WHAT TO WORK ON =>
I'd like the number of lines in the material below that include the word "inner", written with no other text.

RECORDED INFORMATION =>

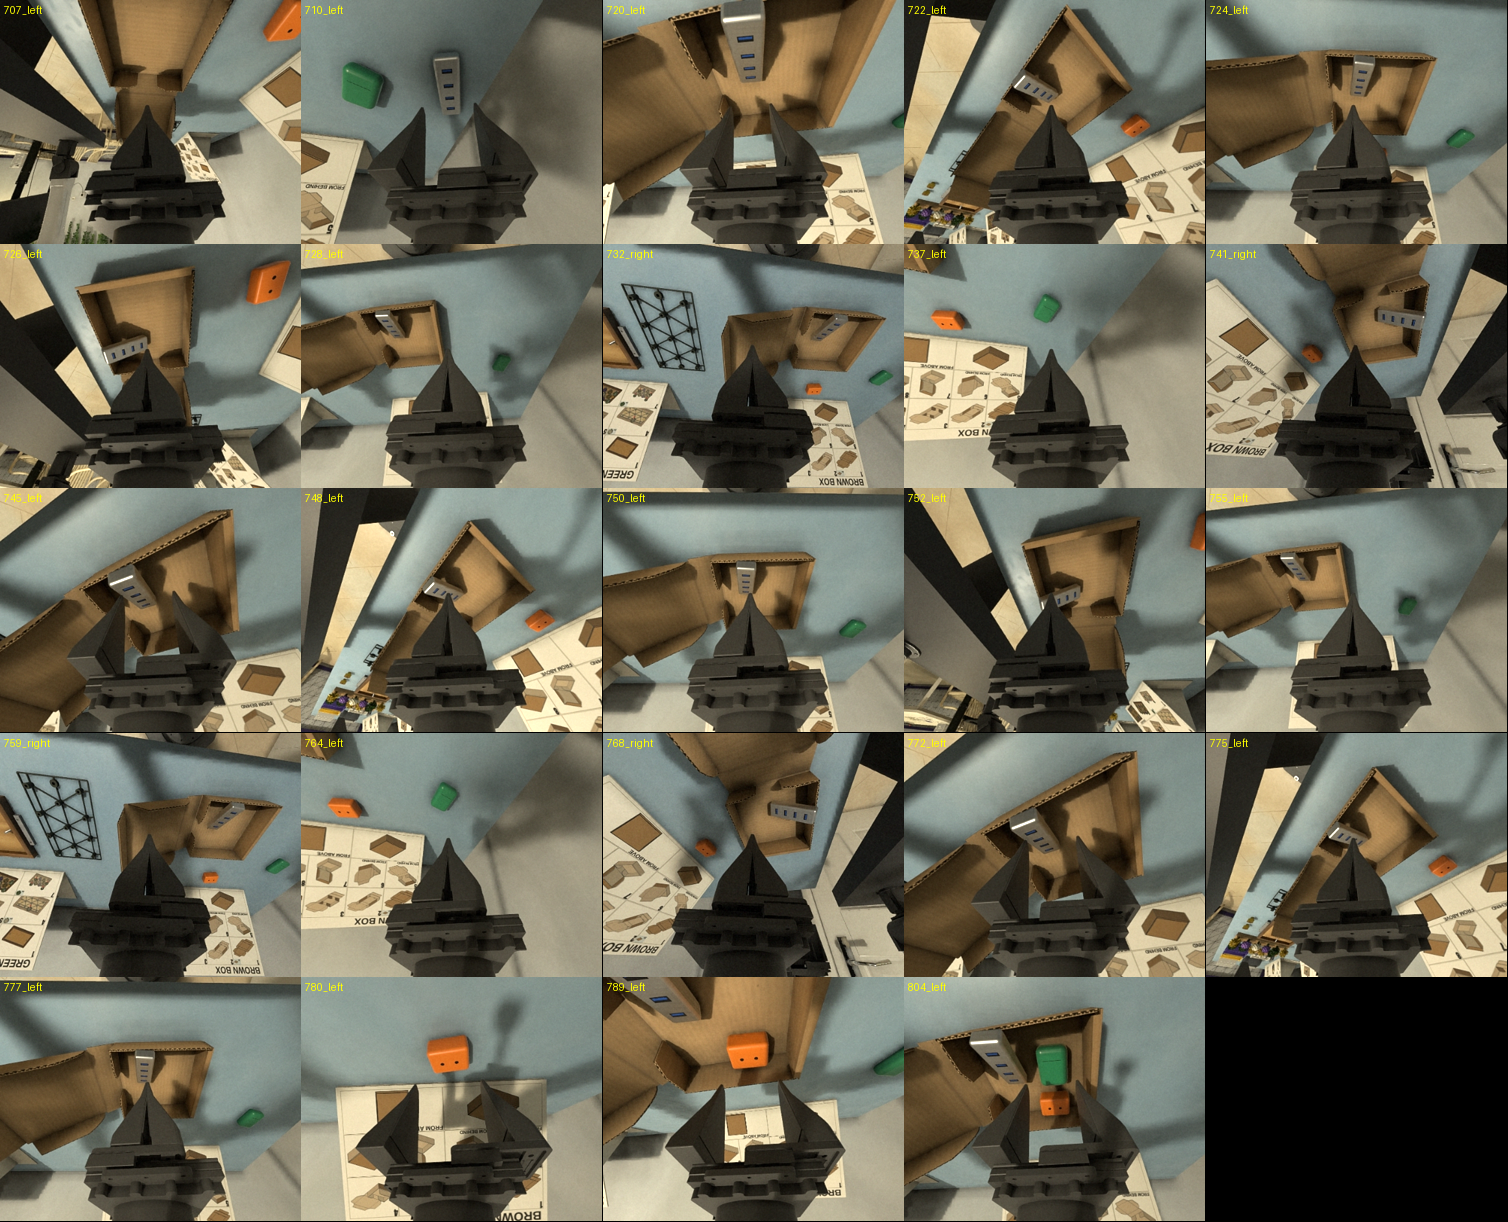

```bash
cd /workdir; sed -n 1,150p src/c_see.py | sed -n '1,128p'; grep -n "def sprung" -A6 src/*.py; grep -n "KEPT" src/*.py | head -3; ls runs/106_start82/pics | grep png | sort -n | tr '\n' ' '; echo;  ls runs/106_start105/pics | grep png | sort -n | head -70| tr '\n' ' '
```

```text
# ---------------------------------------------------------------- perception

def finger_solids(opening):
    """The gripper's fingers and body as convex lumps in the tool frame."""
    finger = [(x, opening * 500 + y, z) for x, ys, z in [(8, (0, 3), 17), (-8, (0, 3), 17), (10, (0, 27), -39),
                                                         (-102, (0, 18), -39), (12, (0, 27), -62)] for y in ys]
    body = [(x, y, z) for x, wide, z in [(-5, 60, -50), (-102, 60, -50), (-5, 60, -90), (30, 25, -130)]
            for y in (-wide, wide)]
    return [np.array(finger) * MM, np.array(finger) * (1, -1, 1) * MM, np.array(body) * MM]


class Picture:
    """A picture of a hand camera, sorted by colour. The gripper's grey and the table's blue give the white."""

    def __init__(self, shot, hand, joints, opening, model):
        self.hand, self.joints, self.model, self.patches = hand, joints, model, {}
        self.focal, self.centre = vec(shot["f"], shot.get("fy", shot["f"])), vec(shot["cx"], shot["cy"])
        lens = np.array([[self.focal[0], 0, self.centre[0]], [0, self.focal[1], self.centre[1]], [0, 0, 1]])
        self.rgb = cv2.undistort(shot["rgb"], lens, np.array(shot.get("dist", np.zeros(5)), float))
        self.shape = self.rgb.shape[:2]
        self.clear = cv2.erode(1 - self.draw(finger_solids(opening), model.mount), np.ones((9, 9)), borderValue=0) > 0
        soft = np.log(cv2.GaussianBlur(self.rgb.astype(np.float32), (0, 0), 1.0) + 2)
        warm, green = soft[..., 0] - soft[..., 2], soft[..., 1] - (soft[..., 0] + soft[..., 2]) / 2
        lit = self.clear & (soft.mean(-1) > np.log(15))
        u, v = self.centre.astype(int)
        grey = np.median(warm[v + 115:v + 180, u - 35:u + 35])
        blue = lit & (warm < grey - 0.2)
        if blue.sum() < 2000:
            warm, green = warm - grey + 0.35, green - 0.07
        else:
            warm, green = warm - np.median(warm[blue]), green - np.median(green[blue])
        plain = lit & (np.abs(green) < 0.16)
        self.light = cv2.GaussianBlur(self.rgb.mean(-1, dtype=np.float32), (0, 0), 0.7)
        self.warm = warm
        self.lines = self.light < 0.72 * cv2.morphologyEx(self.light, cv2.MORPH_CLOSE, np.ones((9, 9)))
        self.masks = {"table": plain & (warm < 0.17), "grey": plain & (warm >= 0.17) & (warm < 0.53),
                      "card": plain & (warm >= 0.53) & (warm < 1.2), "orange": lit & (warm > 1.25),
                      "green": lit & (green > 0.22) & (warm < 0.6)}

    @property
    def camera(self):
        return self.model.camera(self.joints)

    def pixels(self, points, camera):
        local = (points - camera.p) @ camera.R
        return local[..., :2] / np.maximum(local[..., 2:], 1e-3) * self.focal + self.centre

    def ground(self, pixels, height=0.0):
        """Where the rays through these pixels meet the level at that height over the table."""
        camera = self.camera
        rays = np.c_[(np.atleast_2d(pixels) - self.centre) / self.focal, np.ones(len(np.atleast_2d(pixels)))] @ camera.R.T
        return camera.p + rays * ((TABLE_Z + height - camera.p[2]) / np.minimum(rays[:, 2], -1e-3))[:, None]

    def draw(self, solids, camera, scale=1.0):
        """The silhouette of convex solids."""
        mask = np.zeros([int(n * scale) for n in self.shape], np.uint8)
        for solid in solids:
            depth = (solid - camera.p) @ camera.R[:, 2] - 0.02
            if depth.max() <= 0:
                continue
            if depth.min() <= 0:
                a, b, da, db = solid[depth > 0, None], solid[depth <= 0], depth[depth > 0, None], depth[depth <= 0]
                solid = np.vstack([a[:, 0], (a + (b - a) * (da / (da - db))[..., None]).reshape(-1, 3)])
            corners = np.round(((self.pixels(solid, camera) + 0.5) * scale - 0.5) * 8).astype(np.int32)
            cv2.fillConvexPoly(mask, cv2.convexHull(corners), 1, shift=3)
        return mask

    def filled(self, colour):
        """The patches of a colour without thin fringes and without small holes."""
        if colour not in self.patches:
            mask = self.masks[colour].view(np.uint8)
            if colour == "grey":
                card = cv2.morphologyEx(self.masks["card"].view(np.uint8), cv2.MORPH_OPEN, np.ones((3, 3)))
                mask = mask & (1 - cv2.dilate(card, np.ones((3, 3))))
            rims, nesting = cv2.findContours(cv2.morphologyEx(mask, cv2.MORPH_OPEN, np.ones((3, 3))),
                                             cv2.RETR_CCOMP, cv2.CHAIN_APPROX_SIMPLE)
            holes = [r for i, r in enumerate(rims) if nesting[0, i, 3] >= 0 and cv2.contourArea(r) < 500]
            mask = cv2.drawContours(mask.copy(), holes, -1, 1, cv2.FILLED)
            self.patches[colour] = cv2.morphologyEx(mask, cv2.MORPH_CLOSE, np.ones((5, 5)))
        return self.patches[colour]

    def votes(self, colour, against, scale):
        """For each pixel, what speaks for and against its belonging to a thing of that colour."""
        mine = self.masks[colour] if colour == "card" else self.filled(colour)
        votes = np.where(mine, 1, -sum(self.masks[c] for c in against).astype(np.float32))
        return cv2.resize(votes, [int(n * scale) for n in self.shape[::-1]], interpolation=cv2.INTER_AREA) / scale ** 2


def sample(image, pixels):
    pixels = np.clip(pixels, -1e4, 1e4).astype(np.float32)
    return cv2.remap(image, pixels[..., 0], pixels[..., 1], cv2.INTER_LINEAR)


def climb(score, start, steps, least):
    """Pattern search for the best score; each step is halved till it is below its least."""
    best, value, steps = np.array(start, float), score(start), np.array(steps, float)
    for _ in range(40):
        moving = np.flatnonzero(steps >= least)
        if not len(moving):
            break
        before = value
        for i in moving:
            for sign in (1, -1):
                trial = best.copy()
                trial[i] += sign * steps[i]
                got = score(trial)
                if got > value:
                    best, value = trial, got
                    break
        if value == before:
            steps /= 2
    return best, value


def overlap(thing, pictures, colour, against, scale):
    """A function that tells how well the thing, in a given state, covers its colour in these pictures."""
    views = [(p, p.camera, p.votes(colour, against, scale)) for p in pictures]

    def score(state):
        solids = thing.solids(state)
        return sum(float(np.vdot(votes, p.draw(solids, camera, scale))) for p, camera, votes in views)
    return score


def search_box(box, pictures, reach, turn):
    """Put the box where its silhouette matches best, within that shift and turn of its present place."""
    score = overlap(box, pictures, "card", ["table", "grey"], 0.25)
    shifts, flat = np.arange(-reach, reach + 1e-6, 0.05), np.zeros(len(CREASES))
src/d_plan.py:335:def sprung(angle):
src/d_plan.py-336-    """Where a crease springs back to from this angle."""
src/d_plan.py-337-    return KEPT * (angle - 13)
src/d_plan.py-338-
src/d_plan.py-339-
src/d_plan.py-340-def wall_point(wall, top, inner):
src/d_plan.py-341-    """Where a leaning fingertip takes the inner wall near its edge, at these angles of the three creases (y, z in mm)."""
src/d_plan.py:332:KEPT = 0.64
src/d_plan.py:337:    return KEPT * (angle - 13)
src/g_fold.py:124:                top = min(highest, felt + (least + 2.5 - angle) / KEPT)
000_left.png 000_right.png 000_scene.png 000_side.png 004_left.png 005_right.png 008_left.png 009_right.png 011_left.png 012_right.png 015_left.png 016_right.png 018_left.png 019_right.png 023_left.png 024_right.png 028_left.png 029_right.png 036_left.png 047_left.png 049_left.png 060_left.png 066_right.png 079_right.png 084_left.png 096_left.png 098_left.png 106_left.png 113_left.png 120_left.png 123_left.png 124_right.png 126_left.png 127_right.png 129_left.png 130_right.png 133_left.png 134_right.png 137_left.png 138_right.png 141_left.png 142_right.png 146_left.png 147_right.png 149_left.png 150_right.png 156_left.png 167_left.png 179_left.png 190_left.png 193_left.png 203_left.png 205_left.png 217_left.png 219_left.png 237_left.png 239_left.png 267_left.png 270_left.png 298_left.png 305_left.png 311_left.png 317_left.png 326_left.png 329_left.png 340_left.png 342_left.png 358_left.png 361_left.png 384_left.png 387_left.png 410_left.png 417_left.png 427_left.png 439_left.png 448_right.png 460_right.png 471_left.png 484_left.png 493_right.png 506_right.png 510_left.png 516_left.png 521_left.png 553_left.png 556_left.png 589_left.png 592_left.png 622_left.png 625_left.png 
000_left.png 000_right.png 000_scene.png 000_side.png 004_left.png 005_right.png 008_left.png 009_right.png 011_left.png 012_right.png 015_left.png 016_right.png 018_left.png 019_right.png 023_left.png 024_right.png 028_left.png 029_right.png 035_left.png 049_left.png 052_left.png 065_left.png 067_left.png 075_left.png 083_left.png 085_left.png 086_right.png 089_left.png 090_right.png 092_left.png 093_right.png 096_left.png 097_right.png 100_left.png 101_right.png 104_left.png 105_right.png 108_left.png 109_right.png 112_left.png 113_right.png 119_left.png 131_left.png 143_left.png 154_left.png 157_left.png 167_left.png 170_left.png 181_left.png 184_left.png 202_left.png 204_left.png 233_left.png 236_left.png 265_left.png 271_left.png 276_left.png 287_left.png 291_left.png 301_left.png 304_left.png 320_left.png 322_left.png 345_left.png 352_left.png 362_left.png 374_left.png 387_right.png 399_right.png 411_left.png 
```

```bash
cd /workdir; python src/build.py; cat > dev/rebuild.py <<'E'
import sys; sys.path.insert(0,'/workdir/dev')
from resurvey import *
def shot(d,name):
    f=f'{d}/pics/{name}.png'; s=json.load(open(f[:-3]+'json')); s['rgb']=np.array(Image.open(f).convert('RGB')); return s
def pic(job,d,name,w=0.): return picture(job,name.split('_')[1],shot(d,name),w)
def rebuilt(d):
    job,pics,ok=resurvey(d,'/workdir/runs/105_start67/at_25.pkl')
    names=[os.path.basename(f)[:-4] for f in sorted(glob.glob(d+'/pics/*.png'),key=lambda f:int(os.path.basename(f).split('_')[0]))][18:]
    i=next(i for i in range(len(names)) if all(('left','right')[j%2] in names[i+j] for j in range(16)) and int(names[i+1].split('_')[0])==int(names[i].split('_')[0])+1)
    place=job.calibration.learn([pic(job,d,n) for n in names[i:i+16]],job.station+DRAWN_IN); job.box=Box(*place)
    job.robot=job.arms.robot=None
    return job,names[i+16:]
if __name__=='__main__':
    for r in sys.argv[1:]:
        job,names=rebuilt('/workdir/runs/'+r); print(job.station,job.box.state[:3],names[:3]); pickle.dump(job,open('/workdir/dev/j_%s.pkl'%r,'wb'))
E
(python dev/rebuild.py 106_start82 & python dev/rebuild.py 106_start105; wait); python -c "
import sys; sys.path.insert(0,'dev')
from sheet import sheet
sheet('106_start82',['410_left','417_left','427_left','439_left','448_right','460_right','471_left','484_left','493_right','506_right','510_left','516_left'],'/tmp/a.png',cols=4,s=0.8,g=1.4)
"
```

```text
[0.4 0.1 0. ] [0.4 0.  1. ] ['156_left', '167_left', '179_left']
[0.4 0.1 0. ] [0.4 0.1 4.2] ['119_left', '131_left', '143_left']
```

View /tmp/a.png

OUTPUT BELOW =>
2